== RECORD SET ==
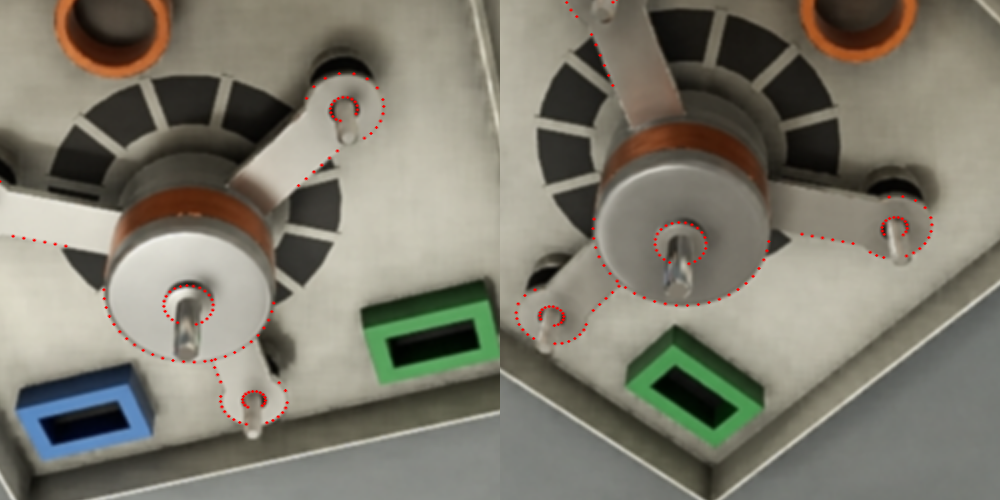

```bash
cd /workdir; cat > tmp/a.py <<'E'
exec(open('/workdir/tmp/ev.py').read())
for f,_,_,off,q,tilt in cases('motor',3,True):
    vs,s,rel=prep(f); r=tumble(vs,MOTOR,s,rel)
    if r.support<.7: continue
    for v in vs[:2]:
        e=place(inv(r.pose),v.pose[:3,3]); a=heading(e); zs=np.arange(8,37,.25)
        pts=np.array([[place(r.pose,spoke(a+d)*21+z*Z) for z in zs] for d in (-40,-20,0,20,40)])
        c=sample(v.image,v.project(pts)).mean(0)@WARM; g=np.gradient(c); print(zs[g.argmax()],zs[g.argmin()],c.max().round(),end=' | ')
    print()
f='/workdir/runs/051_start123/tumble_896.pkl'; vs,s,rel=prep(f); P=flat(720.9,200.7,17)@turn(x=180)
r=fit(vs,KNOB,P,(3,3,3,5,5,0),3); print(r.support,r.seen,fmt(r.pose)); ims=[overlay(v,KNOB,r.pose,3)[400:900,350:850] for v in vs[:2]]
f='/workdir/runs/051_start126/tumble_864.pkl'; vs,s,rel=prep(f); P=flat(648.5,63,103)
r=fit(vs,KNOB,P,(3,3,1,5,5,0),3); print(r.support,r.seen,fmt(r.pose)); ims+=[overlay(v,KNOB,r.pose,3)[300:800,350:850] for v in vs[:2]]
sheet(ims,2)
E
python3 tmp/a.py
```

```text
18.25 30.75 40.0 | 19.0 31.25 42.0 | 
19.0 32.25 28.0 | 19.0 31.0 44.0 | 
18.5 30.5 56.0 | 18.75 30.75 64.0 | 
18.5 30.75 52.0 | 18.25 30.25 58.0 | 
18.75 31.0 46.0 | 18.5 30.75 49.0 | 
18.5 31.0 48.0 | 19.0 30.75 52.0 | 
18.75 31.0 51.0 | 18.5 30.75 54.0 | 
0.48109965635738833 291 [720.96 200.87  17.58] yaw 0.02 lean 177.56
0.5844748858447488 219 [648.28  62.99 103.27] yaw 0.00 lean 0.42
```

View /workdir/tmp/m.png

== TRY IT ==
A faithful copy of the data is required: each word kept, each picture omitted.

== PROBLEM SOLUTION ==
```bash
cd /workdir; cat > tmp/a.py <<'E'
exec(open('/workdir/tmp/ev.py').read())
for f,_,_,off,q,tilt in cases('motor',3,True):
    vs,s,rel=prep(f); r=tumble(vs,MOTOR,s,rel)
    if r.support<.7: continue
    for v in vs[:2]:
        e=place(inv(r.pose),v.pose[:3,3]); a=heading(e); zs=np.arange(8,37,.25)
        pts=np.array([[place(r.pose,spoke(a+d)*21+z*Z) for z in zs] for d in (-40,-20,0,20,40)])
        c=sample(v.image,v.project(pts)).mean(0)@WARM; g=np.gradient(c); print(zs[g.argmax()],zs[g.argmin()],c.max().round(),end=' | ')
    print()
f='/workdir/runs/051_start123/tumble_896.pkl'; vs,s,rel=prep(f); P=flat(720.9,200.7,17)@turn(x=180)
r=fit(vs,KNOB,P,(3,3,3,5,5,0),3); print(r.support,r.seen,fmt(r.pose)); ims=[overlay(v,KNOB,r.pose,3)[400:900,350:850] for v in vs[:2]]
f='/workdir/runs/051_start126/tumble_864.pkl'; vs,s,rel=prep(f); P=flat(648.5,63,103)
r=fit(vs,KNOB,P,(3,3,1,5,5,0),3); print(r.support,r.seen,fmt(r.pose)); ims+=[overlay(v,KNOB,r.pose,3)[300:800,350:850] for v in vs[:2]]
sheet(ims,2)
E
python3 tmp/a.py
```

```text
18.25 30.75 40.0 | 19.0 31.25 42.0 | 
19.0 32.25 28.0 | 19.0 31.0 44.0 | 
18.5 30.5 56.0 | 18.75 30.75 64.0 | 
18.5 30.75 52.0 | 18.25 30.25 58.0 | 
18.75 31.0 46.0 | 18.5 30.75 49.0 | 
18.5 31.0 48.0 | 19.0 30.75 52.0 | 
18.75 31.0 51.0 | 18.5 30.75 54.0 | 
0.48109965635738833 291 [720.96 200.87  17.58] yaw 0.02 lean 177.56
0.5844748858447488 219 [648.28  62.99 103.27] yaw 0.00 lean 0.42
```

View /workdir/tmp/m.png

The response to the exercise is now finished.